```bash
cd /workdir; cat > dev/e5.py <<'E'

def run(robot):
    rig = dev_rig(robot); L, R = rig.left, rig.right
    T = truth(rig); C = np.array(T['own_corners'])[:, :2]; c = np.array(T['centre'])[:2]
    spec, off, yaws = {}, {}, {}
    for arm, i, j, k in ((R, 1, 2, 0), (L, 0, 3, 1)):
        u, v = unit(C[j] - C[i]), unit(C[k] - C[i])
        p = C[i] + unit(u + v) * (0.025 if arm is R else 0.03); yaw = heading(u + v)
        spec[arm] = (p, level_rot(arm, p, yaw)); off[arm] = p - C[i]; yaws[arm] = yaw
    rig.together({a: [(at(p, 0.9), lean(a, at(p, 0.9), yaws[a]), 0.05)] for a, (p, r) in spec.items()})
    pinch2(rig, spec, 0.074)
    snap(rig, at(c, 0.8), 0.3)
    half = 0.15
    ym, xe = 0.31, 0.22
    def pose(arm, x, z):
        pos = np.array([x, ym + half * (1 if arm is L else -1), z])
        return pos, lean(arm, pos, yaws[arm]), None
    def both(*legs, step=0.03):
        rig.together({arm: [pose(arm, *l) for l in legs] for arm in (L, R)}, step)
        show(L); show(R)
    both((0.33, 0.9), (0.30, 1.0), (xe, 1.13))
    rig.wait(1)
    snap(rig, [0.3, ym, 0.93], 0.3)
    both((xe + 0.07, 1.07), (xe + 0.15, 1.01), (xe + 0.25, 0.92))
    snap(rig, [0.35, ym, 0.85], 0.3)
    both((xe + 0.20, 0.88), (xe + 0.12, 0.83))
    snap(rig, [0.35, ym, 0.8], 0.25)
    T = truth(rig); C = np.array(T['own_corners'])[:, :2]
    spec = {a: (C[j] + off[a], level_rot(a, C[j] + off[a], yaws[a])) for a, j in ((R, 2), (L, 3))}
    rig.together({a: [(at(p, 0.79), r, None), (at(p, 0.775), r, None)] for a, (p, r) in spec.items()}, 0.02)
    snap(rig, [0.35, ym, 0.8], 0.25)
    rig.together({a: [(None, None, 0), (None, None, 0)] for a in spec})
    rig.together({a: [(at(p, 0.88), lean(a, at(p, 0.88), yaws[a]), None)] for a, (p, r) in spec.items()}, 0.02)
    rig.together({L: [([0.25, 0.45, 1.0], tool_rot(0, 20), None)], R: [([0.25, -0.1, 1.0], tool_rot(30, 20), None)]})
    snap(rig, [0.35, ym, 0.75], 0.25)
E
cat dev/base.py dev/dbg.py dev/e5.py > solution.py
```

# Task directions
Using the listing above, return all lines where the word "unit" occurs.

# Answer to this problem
        u, v = unit(C[j] - C[i]), unit(C[k] - C[i])
        p = C[i] + unit(u + v) * (0.025 if arm is R else 0.03); yaw = heading(u + v)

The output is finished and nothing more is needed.